Human Herpesvirus 8 and Lymphoproliferative Disorders

Abstract

The spectrum of lymphoproliferative disorders linked to human herpesvirus 8 (HHV-8) infection has constantly been increasing since the discovery of its first etiologic association with primary effusion lymphoma (PEL). PEL is a rapidly progressing non-Hodgkin's B-cell lymphoma that develops in body cavities in an effusional form. With the increase in the overall survival of PEL patients, as well as the introduction of HHV-8 surveillance in immunocompromised patients, the extracavitary, solid counterpart of PEL was later identified.
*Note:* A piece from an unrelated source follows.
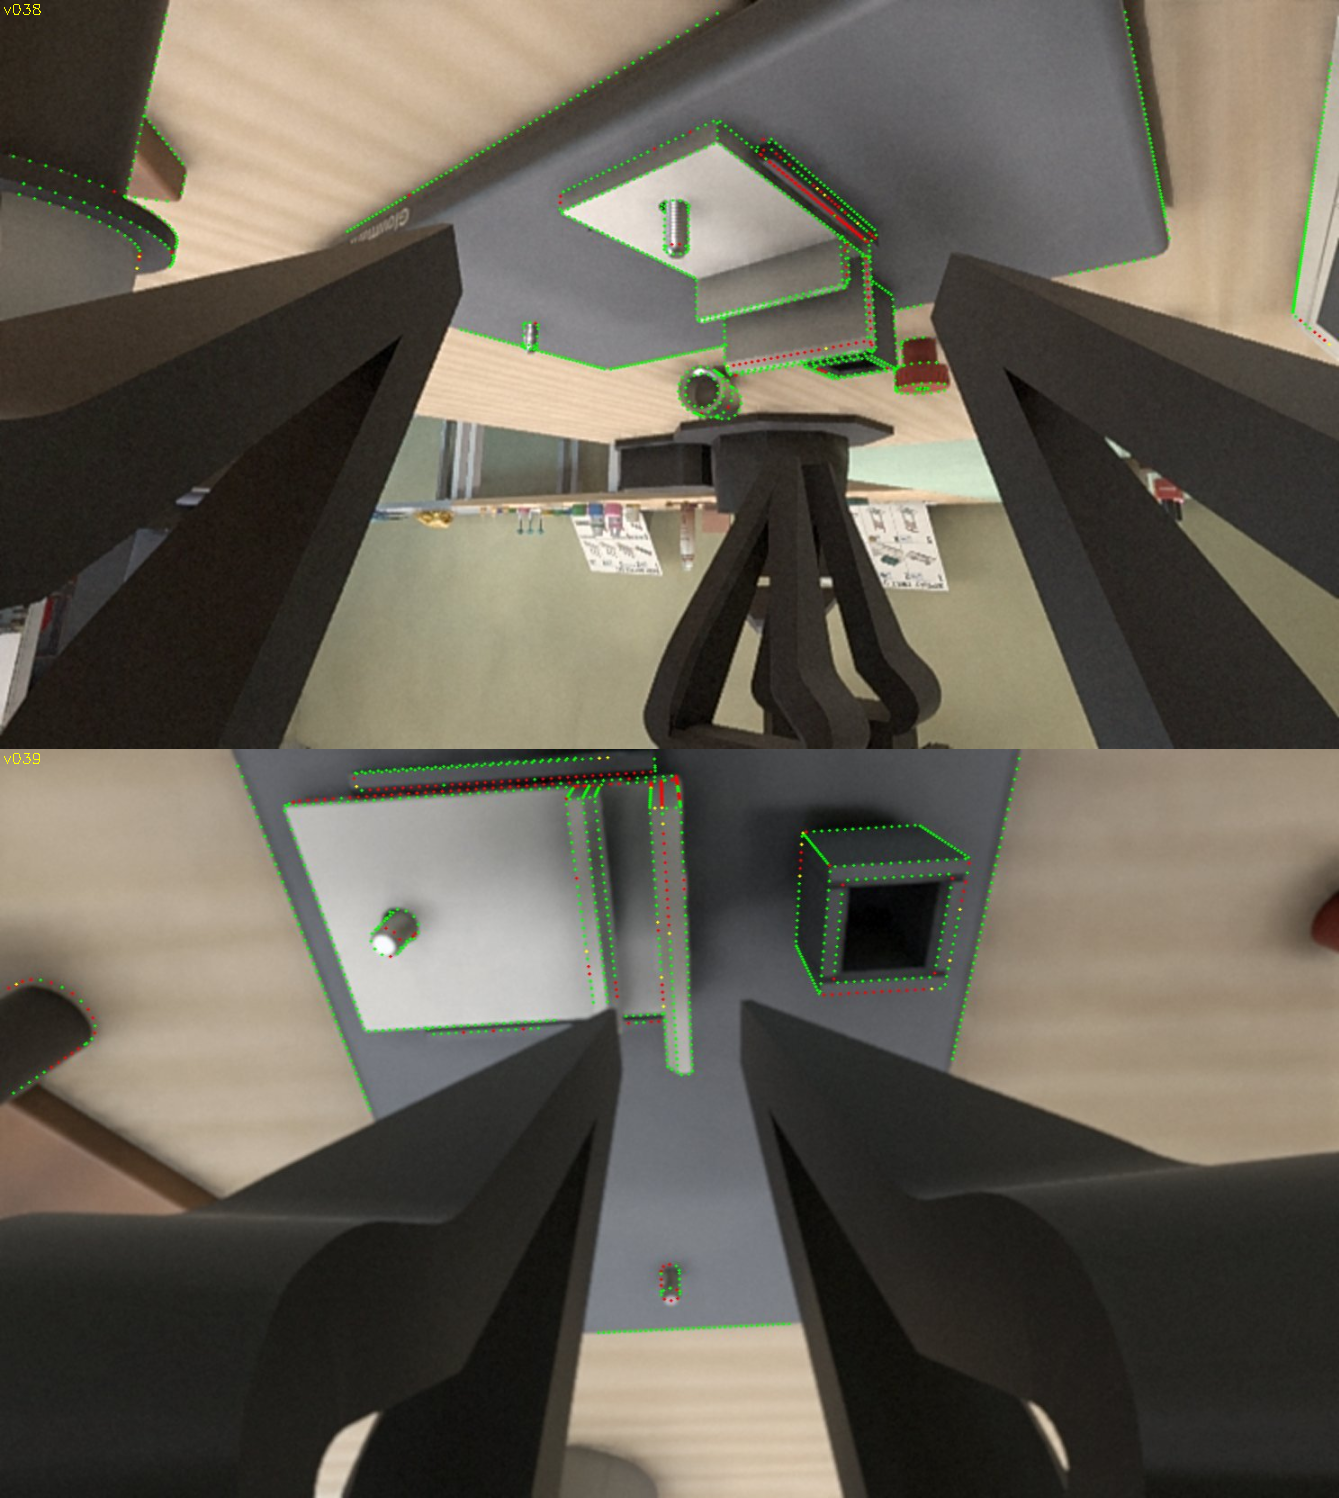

Moreover, virtually all plasmablastic variants of multicentric Castleman's disease (MCD) developing in HIV-1-infected individuals harbor HHV-8, providing a strong etiologic link between MCD and this oncogenic herpesvirus. Two other pathologic conditions develop in HIV-1-infected persons concomitantly with MCD: MCD with plasmablastic clusters and HHV-8-positive diffuse large B-cell lymphoma not otherwise specified (HHV-8+ DLBCL NOS), the first likely representing an intermediate stage preceding the full neoplastic form. MCD in leukemic phase has also been described, albeit much less commonly. The germinotropic lymphoproliferative disorder (GLPD) may resemble extracavitary PEL, but develops in immune competent HHV8-infected individuals, and, unlike the other disorders, it responds well to conventional therapies. Almost all HHV-8-mediated lymphoproliferative disorders are the result of an interaction between HHV-8 infection and a dysregulated immunological system, leading to the formation of inflammatory niches in which B cells, at different developmental stages, are infected, proliferate and may eventually shift from a polyclonal state to a monoclonal/neoplastic disorder. Herein, we describe the association between HHV-8 and lymphoproliferative disorders and highlight the predominant distinctive features of each disease.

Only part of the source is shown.